The government and the Central Bank are to pressurise banks to reduce their dividend payouts, sell non-core assets and cut their remuneration after coming to the aid of six institutions afflicted by major liquidity shortages and runs on deposits.

It has also emerged that one of the reasons the government, the Central Bank and the financial regulator deciding against nationalising some of the weaker banks was because policy-makers were worried the exchequer could not cope financially with such a large open-ended commitment.

"There was a real question of whether we could fund these entities in state ownership. We could have been funding them for years," said one senior source.

The relationship between the banks and the government, while cordial, could become strained unless the banks make changes to the way they operate. Dividend payouts of recent months have been unpopular with the government, with one source describing AIB's recent increase as "cheeky".

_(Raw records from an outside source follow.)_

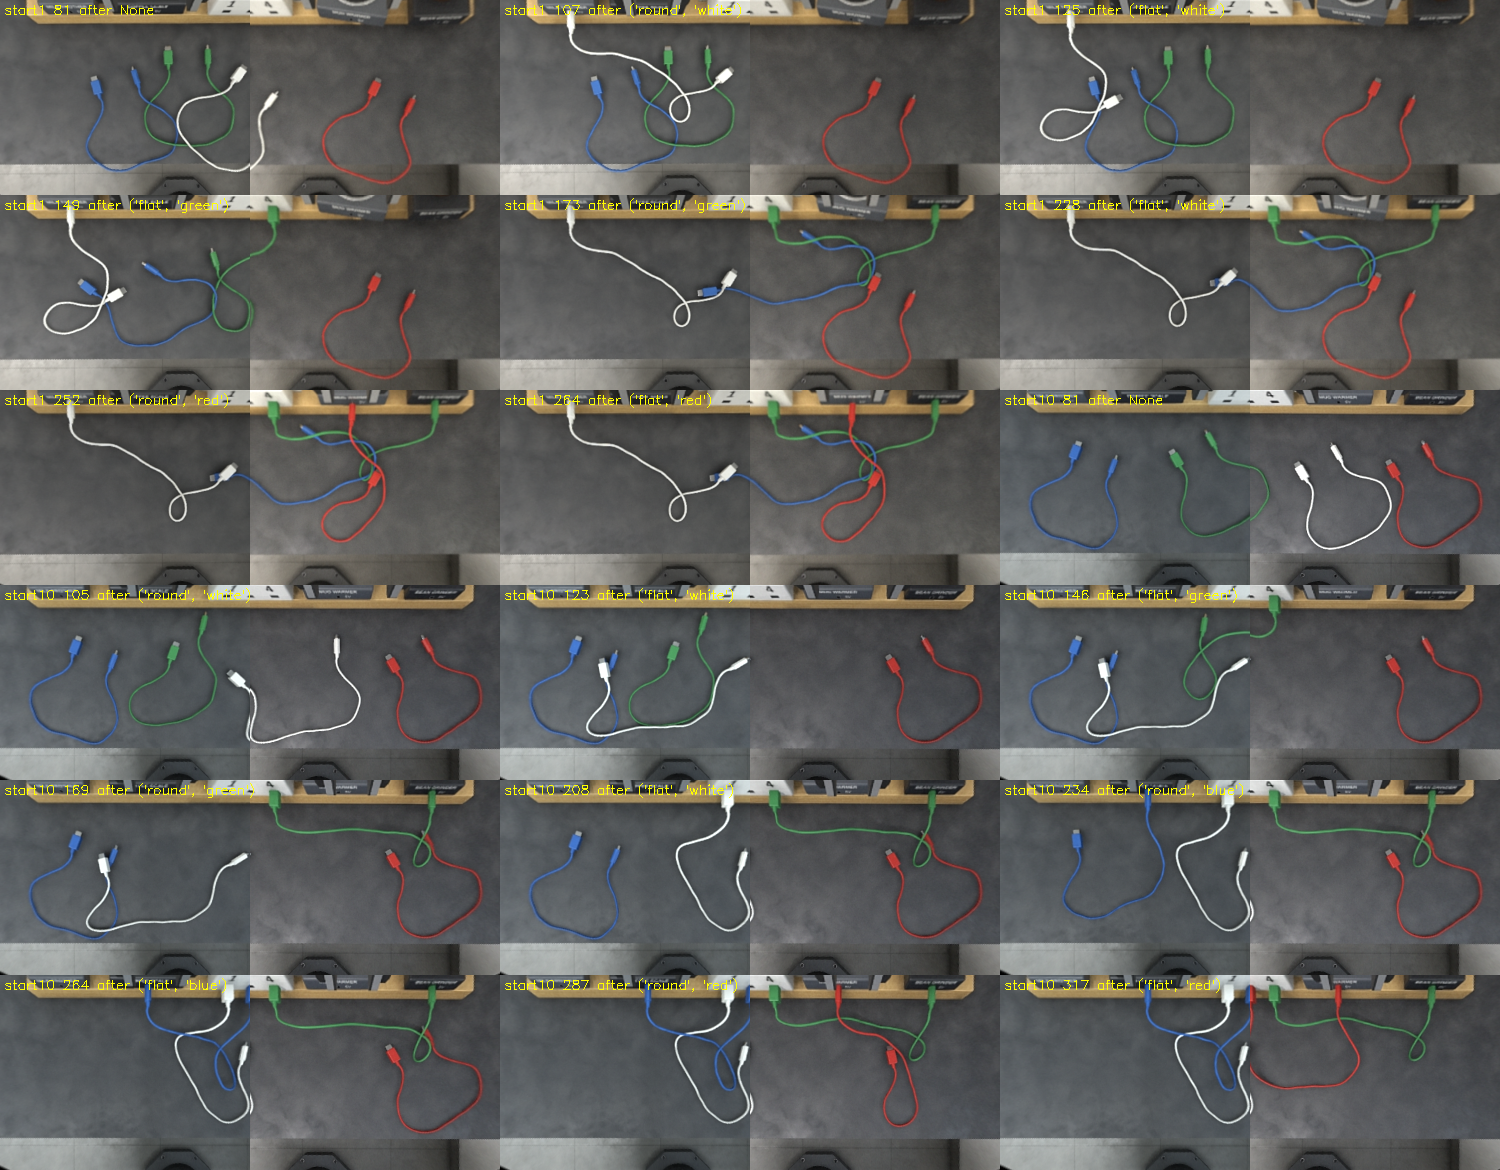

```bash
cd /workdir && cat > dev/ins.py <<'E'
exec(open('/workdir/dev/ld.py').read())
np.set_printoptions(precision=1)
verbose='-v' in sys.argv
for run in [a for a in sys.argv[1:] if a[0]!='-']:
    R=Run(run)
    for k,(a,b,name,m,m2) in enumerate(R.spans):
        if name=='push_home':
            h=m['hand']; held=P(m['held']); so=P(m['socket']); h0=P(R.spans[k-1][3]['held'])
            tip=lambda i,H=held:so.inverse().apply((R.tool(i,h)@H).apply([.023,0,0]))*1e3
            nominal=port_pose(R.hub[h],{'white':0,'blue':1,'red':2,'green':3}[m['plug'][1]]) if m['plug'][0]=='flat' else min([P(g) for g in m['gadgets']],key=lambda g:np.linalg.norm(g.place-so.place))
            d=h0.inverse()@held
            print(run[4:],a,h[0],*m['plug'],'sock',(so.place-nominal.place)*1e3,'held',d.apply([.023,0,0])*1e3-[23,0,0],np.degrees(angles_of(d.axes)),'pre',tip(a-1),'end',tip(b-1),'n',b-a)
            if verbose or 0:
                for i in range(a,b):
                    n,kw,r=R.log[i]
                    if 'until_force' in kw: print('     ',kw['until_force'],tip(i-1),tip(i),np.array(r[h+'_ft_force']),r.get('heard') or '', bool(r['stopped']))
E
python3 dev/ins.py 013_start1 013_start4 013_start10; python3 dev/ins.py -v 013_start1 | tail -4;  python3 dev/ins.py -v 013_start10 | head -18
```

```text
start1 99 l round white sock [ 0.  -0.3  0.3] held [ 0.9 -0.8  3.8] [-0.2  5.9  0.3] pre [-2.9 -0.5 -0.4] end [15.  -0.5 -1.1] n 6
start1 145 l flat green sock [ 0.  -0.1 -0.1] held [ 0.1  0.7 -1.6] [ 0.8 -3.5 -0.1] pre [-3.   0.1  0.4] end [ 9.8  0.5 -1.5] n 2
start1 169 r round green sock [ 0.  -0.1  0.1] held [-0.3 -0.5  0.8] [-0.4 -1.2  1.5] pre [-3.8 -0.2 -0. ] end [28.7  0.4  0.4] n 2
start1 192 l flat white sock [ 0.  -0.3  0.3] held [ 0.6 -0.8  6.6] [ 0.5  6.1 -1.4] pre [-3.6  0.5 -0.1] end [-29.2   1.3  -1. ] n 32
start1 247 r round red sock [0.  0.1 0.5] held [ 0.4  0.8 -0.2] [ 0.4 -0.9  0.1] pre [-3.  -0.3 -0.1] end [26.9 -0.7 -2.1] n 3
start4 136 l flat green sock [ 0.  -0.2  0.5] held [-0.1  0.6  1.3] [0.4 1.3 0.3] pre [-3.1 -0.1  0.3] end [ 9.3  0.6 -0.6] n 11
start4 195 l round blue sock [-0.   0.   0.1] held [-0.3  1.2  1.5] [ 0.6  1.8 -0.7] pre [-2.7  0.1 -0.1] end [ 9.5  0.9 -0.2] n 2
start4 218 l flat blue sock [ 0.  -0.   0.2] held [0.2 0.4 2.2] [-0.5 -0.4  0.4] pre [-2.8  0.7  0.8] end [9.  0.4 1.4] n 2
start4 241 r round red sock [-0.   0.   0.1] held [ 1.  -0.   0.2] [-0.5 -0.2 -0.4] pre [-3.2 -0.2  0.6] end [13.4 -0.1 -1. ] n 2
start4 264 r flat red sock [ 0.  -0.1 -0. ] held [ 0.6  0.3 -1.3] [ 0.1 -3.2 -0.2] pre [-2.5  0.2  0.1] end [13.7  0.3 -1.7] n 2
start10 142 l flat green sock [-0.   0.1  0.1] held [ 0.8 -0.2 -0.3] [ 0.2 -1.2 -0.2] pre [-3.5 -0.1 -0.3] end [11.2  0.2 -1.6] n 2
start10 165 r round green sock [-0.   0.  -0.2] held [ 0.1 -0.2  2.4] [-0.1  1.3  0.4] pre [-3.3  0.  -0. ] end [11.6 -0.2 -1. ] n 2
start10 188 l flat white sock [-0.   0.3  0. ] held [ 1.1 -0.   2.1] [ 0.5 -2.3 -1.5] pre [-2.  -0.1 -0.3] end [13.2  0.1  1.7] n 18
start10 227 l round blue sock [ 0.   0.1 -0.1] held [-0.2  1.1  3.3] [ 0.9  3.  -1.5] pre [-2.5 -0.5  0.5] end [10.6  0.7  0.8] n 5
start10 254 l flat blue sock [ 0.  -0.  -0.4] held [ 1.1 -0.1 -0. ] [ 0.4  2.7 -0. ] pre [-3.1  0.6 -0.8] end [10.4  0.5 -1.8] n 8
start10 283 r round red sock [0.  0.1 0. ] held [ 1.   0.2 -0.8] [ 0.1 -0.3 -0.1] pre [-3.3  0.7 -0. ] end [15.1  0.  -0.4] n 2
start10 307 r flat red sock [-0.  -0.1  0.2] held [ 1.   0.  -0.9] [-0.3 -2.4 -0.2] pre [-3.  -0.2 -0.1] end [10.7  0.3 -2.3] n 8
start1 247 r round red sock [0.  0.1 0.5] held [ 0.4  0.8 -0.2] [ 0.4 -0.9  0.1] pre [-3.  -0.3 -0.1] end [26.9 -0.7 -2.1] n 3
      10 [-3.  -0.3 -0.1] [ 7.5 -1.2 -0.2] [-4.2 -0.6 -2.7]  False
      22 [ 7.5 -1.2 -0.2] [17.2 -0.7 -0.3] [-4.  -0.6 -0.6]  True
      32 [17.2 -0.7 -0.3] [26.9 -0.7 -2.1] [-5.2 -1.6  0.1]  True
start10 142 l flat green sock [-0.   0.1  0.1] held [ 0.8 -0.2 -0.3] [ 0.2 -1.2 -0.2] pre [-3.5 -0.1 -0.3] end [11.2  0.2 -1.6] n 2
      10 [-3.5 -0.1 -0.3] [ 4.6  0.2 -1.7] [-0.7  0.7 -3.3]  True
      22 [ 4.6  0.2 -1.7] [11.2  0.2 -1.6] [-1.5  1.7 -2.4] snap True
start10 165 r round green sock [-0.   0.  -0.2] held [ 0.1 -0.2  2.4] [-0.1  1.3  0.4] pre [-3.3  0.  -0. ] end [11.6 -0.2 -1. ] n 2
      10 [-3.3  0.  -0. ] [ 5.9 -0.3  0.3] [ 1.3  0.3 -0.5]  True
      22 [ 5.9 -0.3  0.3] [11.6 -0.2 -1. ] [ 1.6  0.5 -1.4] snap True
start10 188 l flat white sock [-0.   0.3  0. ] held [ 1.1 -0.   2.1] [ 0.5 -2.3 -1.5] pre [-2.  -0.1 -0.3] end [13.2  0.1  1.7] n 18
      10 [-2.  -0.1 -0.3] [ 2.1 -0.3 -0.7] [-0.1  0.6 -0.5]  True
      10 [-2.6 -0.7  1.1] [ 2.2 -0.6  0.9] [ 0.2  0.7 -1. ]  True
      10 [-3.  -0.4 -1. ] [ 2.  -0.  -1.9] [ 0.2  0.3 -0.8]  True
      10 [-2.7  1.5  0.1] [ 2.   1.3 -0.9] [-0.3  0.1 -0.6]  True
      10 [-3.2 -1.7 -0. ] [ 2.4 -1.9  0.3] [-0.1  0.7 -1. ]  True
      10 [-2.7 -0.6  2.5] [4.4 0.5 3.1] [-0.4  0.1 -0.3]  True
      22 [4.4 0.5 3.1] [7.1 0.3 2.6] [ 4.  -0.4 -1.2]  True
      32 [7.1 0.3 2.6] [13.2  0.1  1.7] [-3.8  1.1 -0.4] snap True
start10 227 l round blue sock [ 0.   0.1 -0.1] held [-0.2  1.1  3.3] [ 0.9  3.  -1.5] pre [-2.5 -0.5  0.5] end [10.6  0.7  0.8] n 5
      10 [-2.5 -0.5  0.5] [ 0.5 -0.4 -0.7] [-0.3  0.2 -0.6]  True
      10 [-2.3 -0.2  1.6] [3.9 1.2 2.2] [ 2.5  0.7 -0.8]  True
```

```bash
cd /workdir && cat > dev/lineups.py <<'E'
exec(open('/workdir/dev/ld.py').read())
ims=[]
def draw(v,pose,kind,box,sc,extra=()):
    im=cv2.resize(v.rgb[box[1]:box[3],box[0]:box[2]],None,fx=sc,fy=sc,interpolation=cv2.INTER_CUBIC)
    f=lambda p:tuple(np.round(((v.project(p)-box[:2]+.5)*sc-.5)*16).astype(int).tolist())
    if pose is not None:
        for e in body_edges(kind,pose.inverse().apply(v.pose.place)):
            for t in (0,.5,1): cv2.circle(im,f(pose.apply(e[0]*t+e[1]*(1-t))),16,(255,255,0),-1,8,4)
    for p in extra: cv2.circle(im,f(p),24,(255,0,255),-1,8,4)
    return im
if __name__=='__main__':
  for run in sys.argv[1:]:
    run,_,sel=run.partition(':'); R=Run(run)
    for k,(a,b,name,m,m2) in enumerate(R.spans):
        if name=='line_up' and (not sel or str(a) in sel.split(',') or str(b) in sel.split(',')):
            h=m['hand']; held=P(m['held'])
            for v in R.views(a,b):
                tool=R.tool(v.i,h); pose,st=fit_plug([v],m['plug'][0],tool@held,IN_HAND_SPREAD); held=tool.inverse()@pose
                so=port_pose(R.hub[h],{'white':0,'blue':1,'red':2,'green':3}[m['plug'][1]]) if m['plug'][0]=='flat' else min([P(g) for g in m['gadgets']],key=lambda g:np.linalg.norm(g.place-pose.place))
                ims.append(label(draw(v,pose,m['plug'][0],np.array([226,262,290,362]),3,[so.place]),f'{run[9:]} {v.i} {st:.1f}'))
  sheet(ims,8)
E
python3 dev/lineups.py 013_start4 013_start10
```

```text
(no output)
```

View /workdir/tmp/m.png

As a result, dividends are to come into focus as part of a package of measures to make the banks pay for getting the €400bn guarantee last Tuesday.

"It's in the pot, the issue of dividends," said a senior source. "Asset sales have to be on the agenda for any institution that has been struggling, but we don't want to see the banks take a bath on them at the same time." said the source.

Senior sources have told the Sunday Tribune that, by Wednesday 24 September, interbank lending and repo facilities had shut down to Irish banks. These sources of funding had remained open since the credit crisis began in the summer of 2007 and had closed down only once before, during the so-called St Patrick's Day Massacre, in the days after the Bear Stearns collapse when Irish bank shares plunged to then-record lows. This latest crisis was worse, according to the banks.

Although there have been rumours that one or two institutions were on the brink last Monday, sources close to the events leading up to the rescue maintain that the entire banking sector was under systemic risk of total shutdown.

September was the toughest month yet in terms of deposit leakage and fears of a bank run were rife throughout the sector.